Hogan tweeted Monday that it would cause “skyrocketing inflation. This is a really bad idea at the worst possible time.”

Biden told the crowd that if they wanted to know what to think of Cox, they should look no further than comments from the Republican leader of Maryland: Hogan.

Outside the school, a line of several hundred people waiting to get inside stretched for more than a block, with several hundred more crowded near the security entrance. Men in black union T-shirts enjoyed icees as Pharrell’s “Happy” played from loudspeakers.

Juliane Caviston, 48, was feeling upbeat about Biden’s cancellation of student loan debt. She didn’t know much about Moore — “he probably doesn’t have a whole lot of government experience,” she said — but isn’t worried about his chances in a deep-blue state.

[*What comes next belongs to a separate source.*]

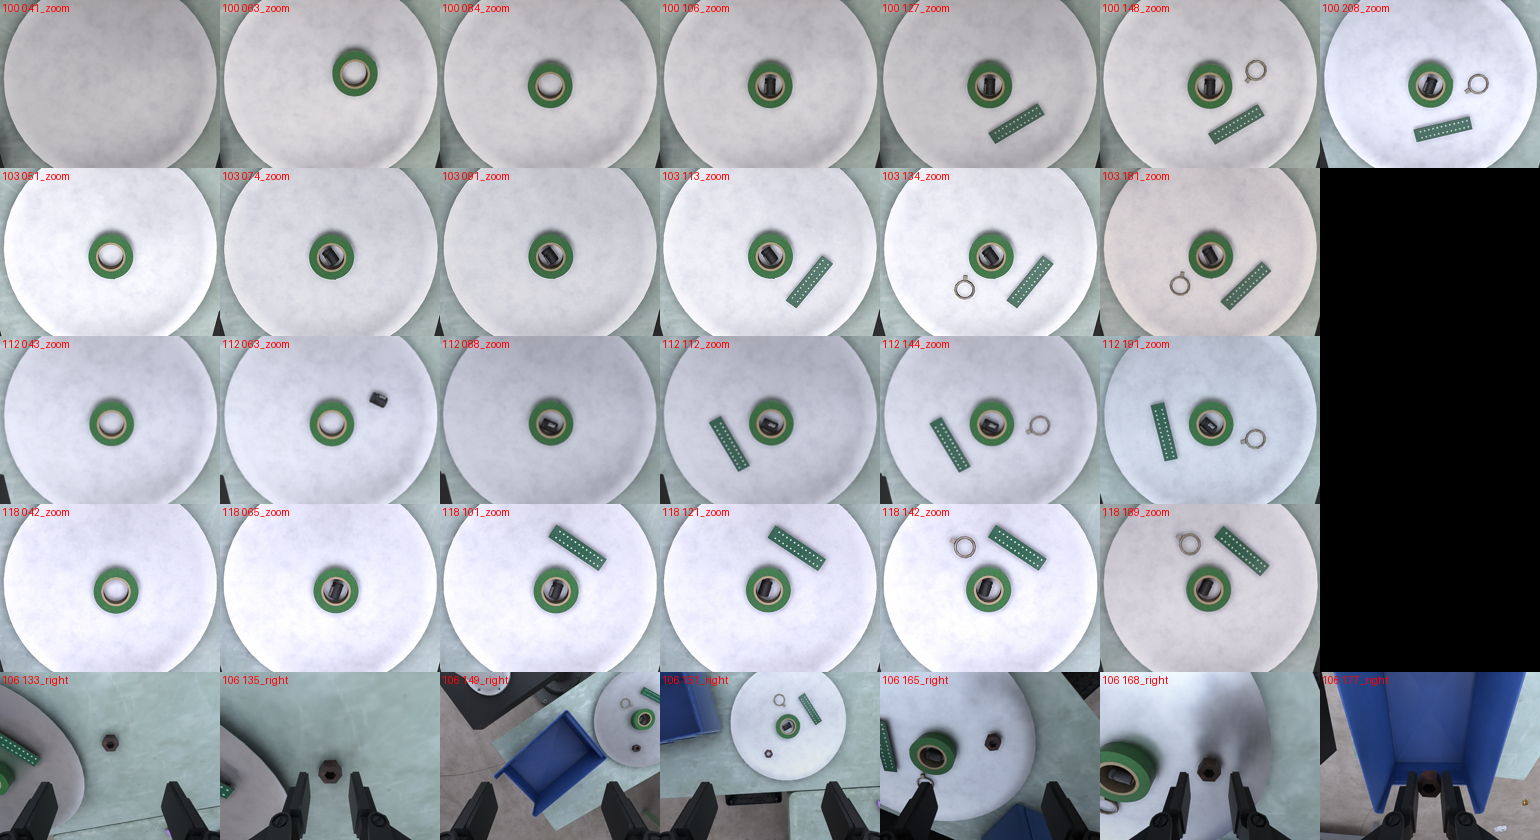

Caviston said she is more concerned that the Democratic Party is losing touch with its liberal values amid the constant battles over the 2020 presidential election and false claims over a host of issues made by Trump supporters, including Cox.

“Don’t forget about our trans kids, don’t forget about gender equality, don’t forget about freaking abortion,” she said.

Linda Lacey, 73, was excited to see the large turnout, mainly because her 14-year-old granddaughter, who starts at the high school Monday, was playing piccolo in the band before Biden spoke. A retired professor of city and regional planning, Lacey, a Democrat, likes Hogan — particularly a 90-day suspension of the gas tax he championed — and is concerned that Cox represents a dark turn in the state.

“I’m hoping that people will come to their senses,” she said.